Caracas to La Guaira: What life looks like after Venezuela's devastating earthquakes
The roads may be clear again, and the journey now takes less than an hour. But for families affected by Venezuela's earthquakes, the much longer process of recovery is only beginning
Following Venezuela's earthquakes, roads are clearing, shortening the commute from Caracas to La Guaira, but this quietness signals a potential fading of global attention to the ongoing humanitarian crisis. While search and rescue operations continue, the nation is entering a recovery phase where rebuilding lives, particularly for displaced children who lack education and psychosocial support, is a critical, long-term challenge, exacerbated for girls by increased risks of violence and exploitation. Lessons learned highlight the centrality of communities in response efforts, the life-saving impact of disaster preparedness and robust infrastructure, and the opportunity to rebuild better and safer, with the ultimate success measured by preventing future risks. Organizations like Plan International are providing essential aid, including child protection and specialized services for girls and women, emphasizing that recovery extends beyond physical reconstruction to preserving children's fundamental needs for play, laughter, dreams, and belief in a better future, even as families face profound loss and uncertainty, demonstrating enduring hope and love through their persistent search for loved ones and mutual support.

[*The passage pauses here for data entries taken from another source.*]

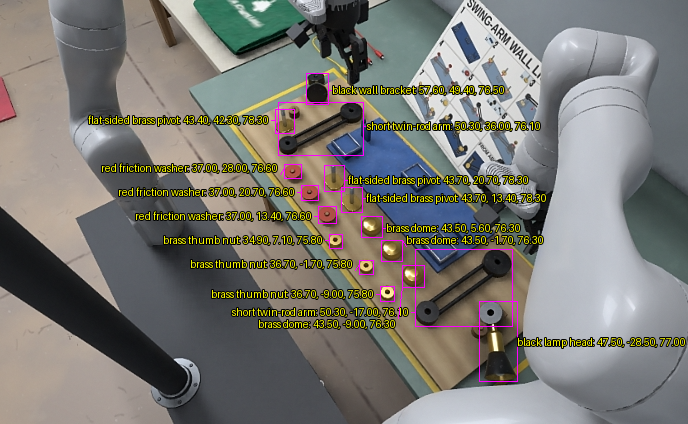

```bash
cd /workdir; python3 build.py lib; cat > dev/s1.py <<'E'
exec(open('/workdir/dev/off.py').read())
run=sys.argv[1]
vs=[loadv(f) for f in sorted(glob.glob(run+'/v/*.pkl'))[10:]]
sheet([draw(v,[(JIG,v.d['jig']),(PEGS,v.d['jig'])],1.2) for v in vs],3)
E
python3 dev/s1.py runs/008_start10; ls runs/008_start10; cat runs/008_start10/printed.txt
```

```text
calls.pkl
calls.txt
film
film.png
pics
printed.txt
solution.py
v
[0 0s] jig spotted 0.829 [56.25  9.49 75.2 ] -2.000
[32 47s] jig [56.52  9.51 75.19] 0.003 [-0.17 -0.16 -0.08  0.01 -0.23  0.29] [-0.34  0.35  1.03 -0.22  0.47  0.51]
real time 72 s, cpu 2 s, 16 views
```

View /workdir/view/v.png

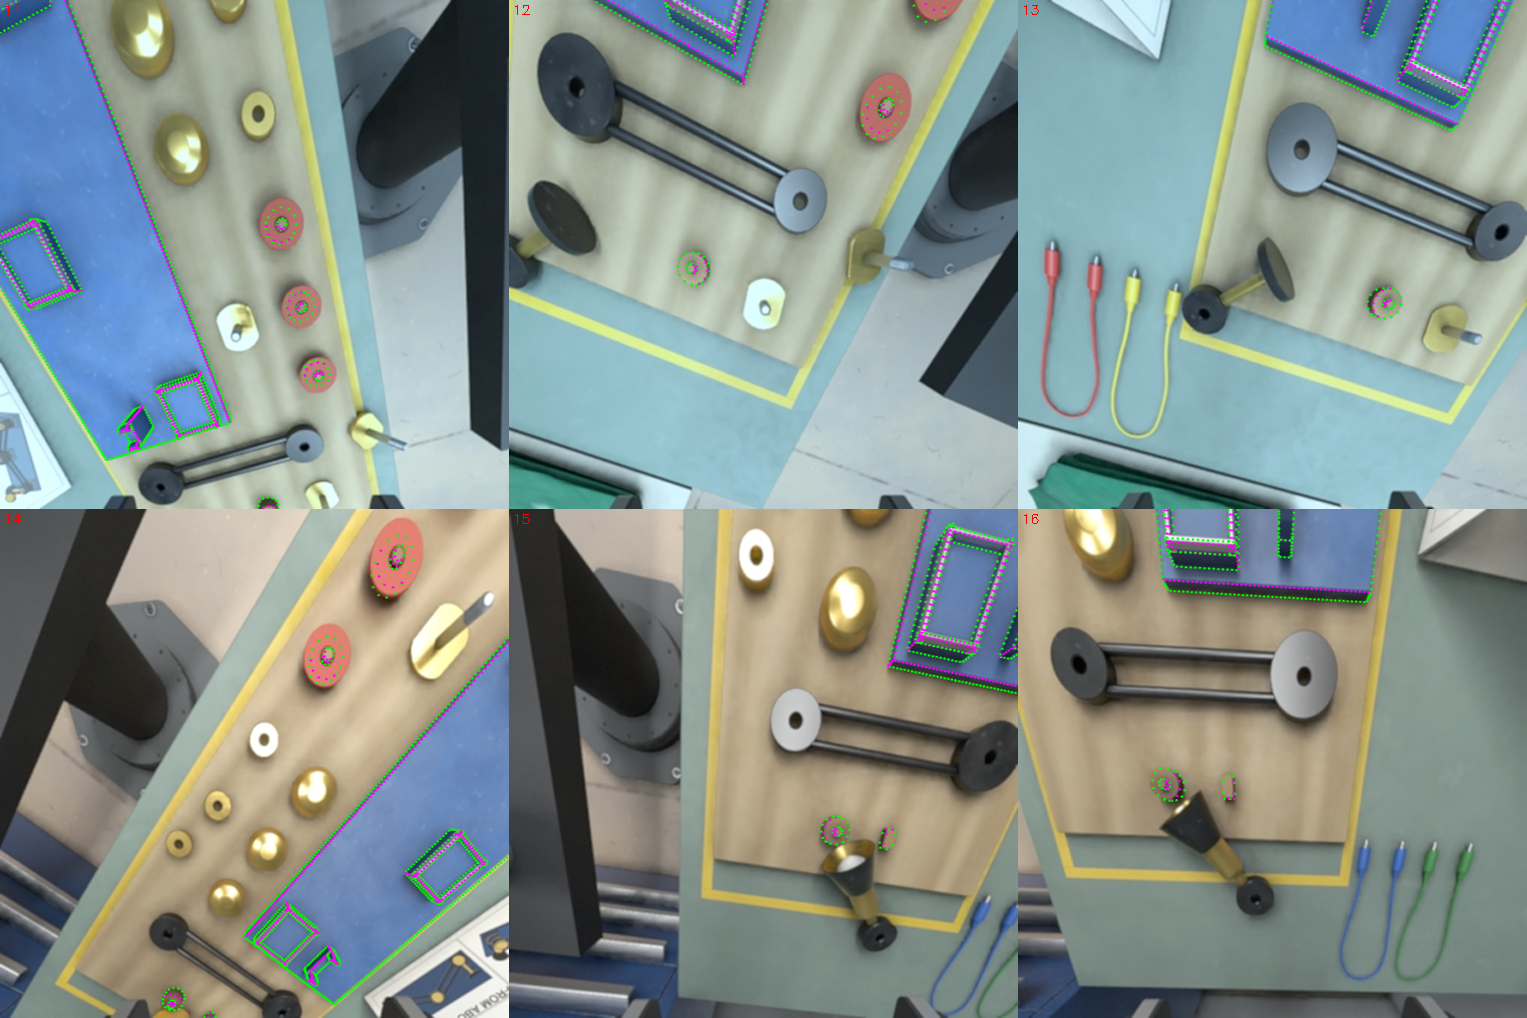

Following Venezuela's earthquakes, roads are clearing, shortening the commute from Caracas to La Guaira, but this quietness signals a potential fading of global attention to the ongoing humanitarian crisis. While search and rescue operations continue, the nation is entering a recovery phase where rebuilding lives, particularly for displaced children who lack education and psychosocial support, is a critical, long-term challenge, exacerbated for girls by increased risks of violence and exploitation. Lessons learned highlight the centrality of communities in response efforts, the life-saving impact of disaster preparedness and robust infrastructure, and the opportunity to rebuild better and safer, with the ultimate success measured by preventing future risks. Organizations like Plan International are providing essential aid, including child protection and specialized services for girls and women, emphasizing that recovery extends beyond physical reconstruction to preserving children's fundamental needs for play, laughter, dreams, and belief in a better future, even as families face profound loss and uncertainty, demonstrating enduring hope and love through their persistent search for loved ones and mutual support.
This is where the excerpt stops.